The EU AI Act – what you need to know

The EU AI Act, as it is known, signifies a sea change in official approaches to the rapidly evolving technology, and could affect your business.

The world’s first-ever comprehensive legislation for artificial intelligence (AI) has been passed by the European Union. The EU AI Act, as it is known, signifies a sea change in official approaches to the rapidly evolving technology, and could affect your business. 

Here’s what you need to know: 

What is the EU AI Act?

The EU hopes to standardise the development of AI. The technology has rapidly expanded in both scope and application, and without regulation could cause serious harm to the job market, as well as people’s safety and security. 

The act applies a risk framework to AI, which will in turn standardise the risk-based approach to it. For example, machine learning will be put into one of four categories and ranked in terms of risk – those deemed to be high risk will be subject to more stringent rules.

Additionally, according to PwC, the Act is supposed to facilitate innovation, as long as companies implement the new requirements early and in a user-friendly way. The EU says the act should foster “collaboration, innovation, and research in AI among various stakeholders”.

Also according to the EU, the Act is part of a wider approach that includes other supportive measures, such as the AI Innovation Package and the Coordinated Plan on AI.

When will the EU AI Act come into effect?

The Act, which is expected to be finalised in April 2024, will come into force in two years – though parts of it will come into effect sooner.

What are the four risk categories?

The Act divides AI into four risk categories:

  • unacceptable risk, which is prohibited,
  • high risk
  • limited risk, such as AI systems intended for individuals
  • minimal and/or no risk, which falls outside the scope of the AI Act, according to Active Mind Legal

AI systems that pose an unacceptable risk will be regulated after six months. General codes of practice will come in after nine months, and “general purpose” AI systems will need to comply after 12 months. 
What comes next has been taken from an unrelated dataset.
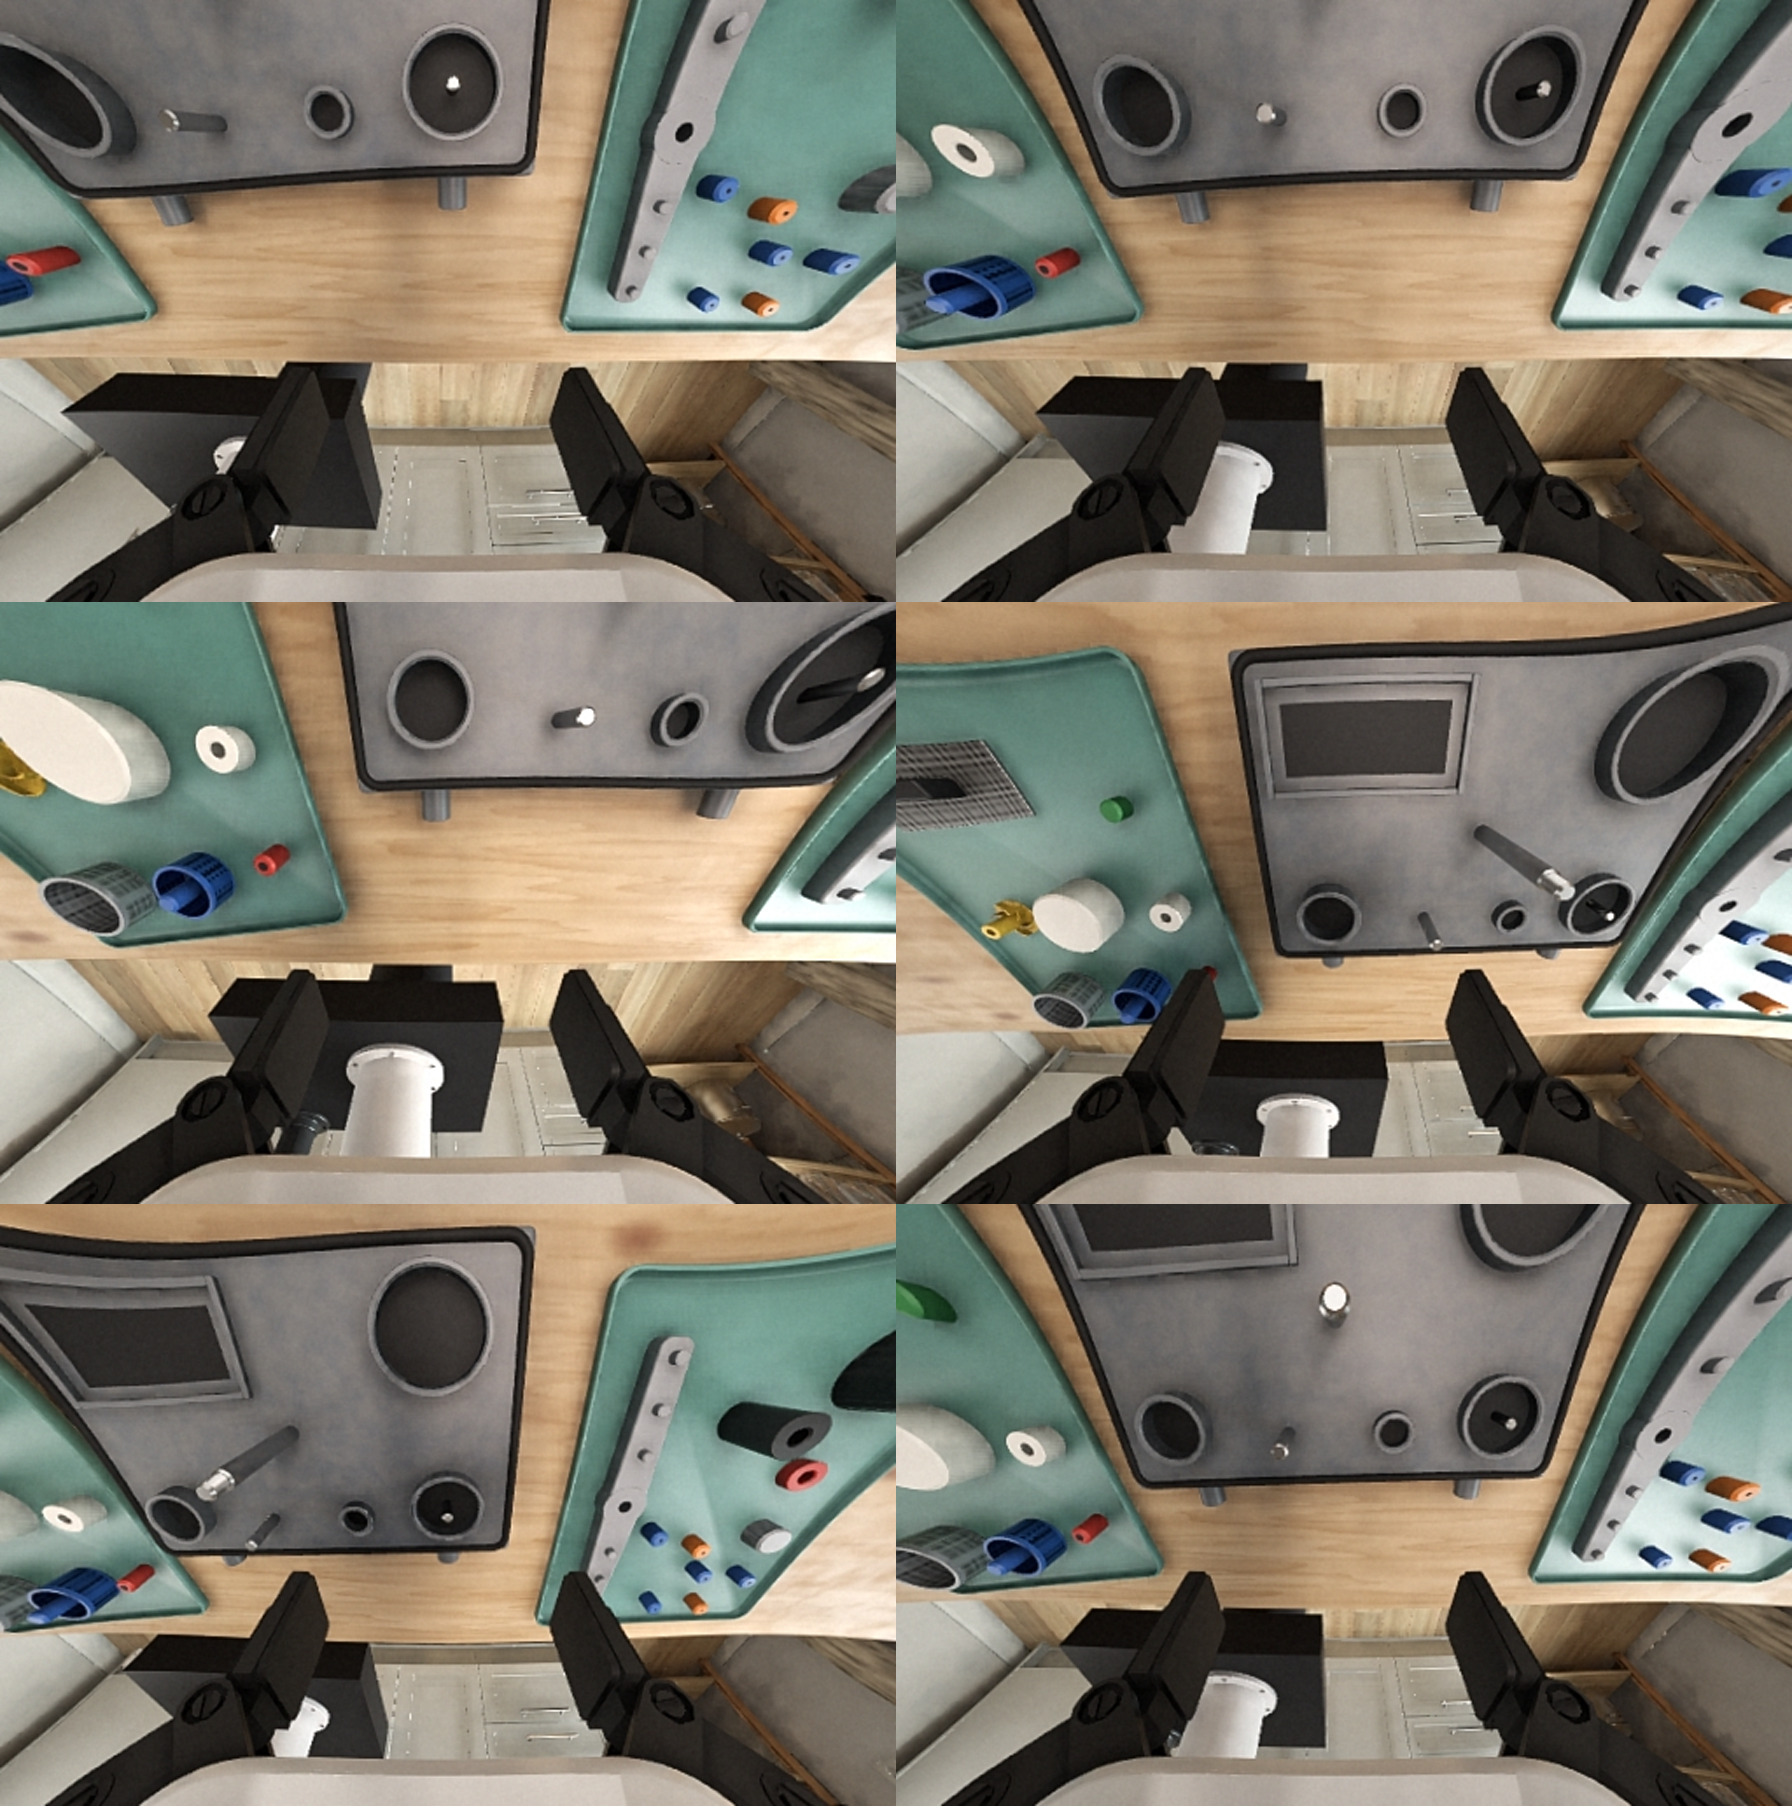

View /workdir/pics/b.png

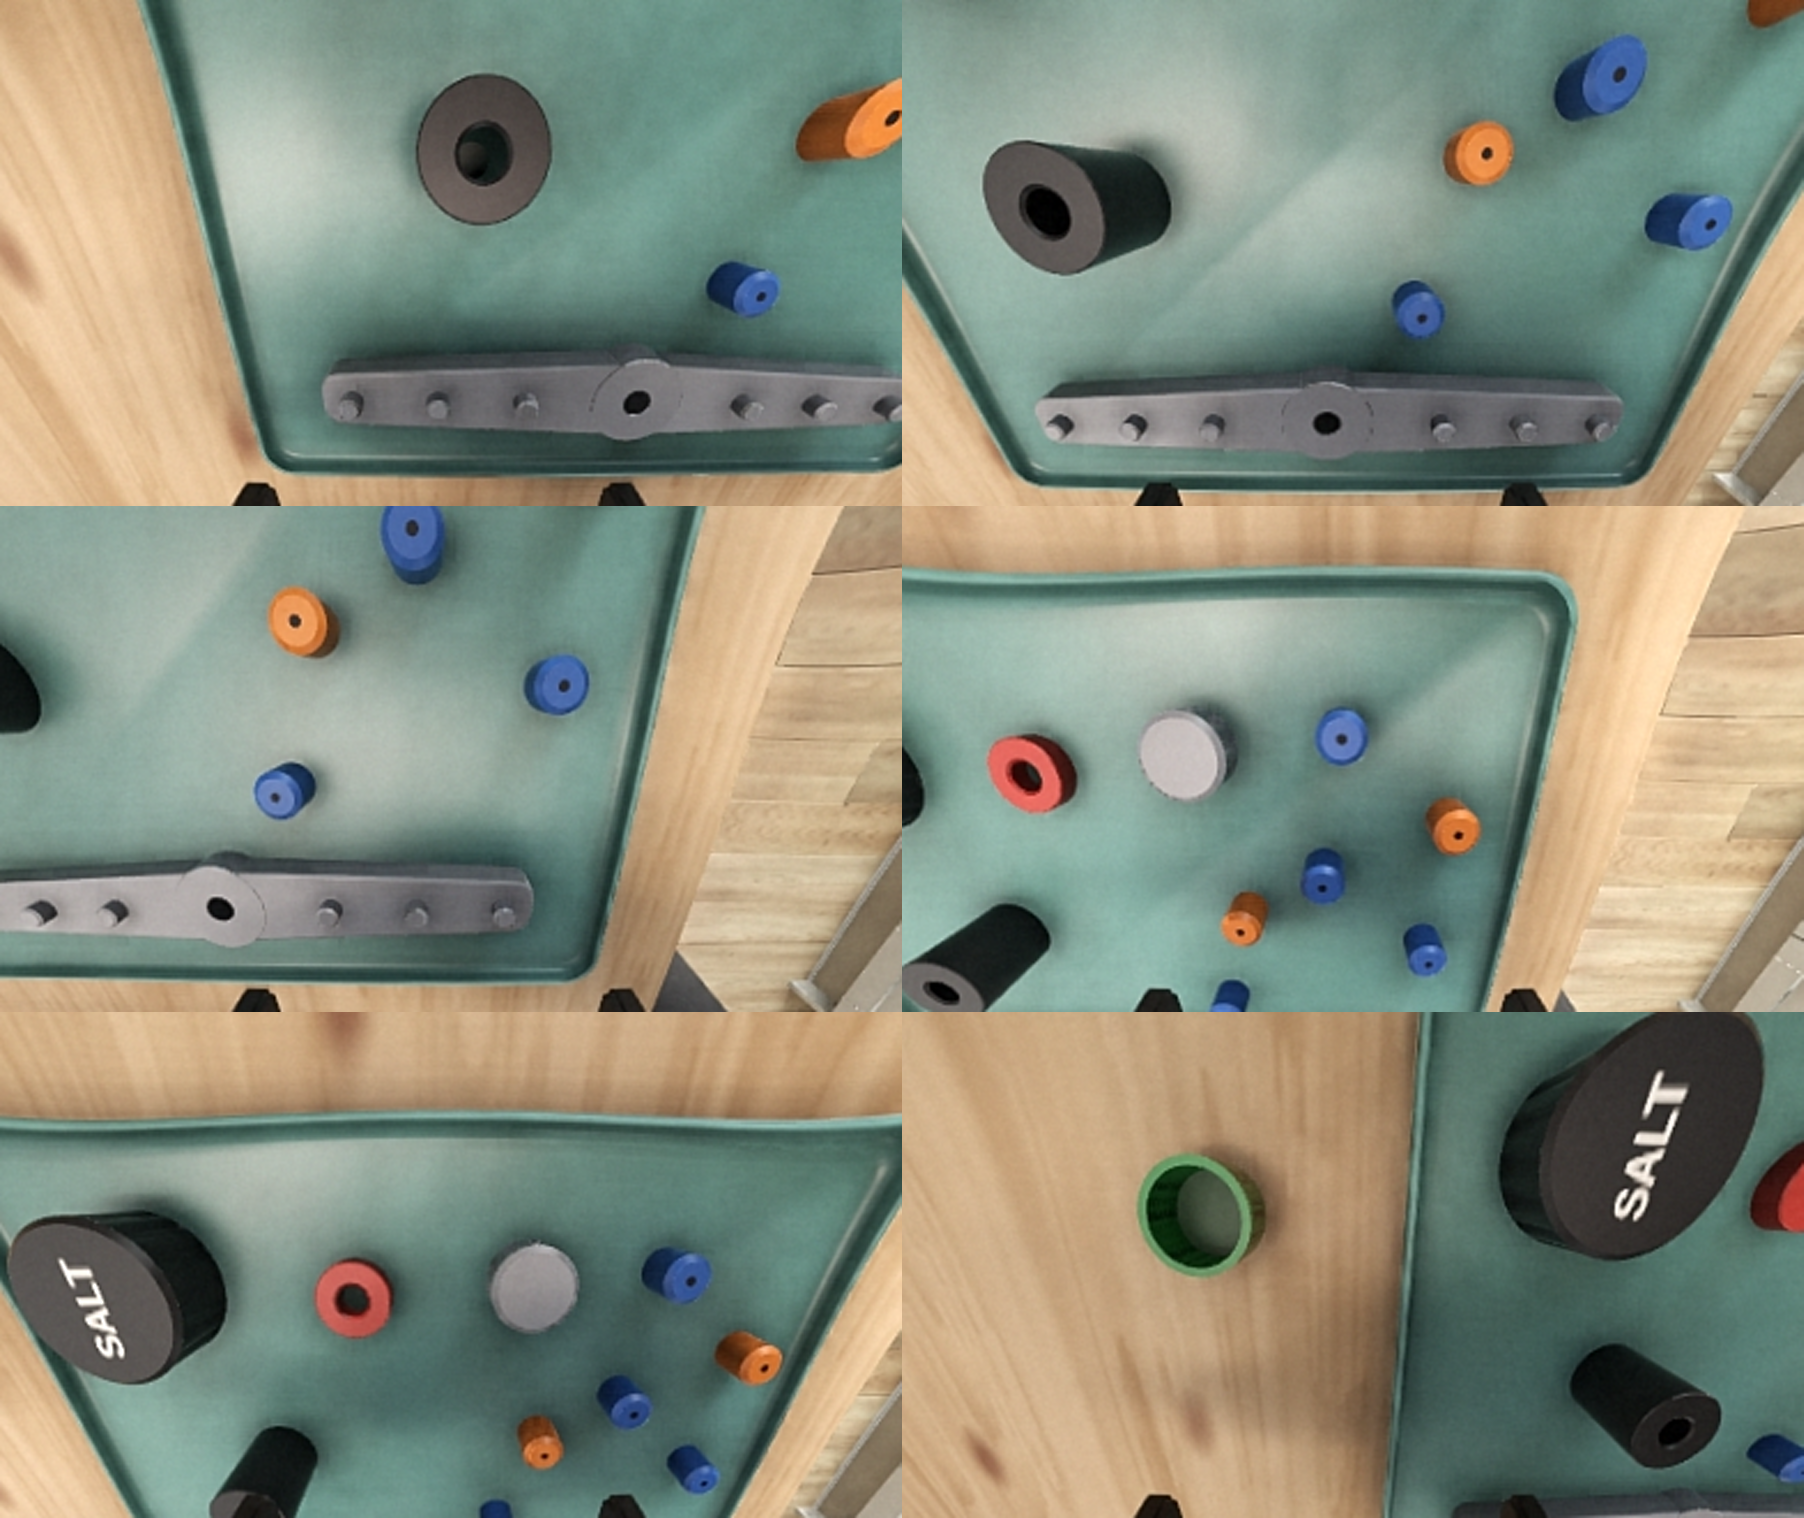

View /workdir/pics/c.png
High-risk systems have more time – they will have to comply with the EU AI Act after 36 months. They will be under the oversight of national authorities, supported by the AI office inside the European Commission. 

What is general purpose vs high-risk AI?

The EU defines “general purpose” as generally applicable services such as image/speech recognition, audio/video generation, pattern detection, question answering, translation, etc which can have multiple (intentional and unintentional) purposes.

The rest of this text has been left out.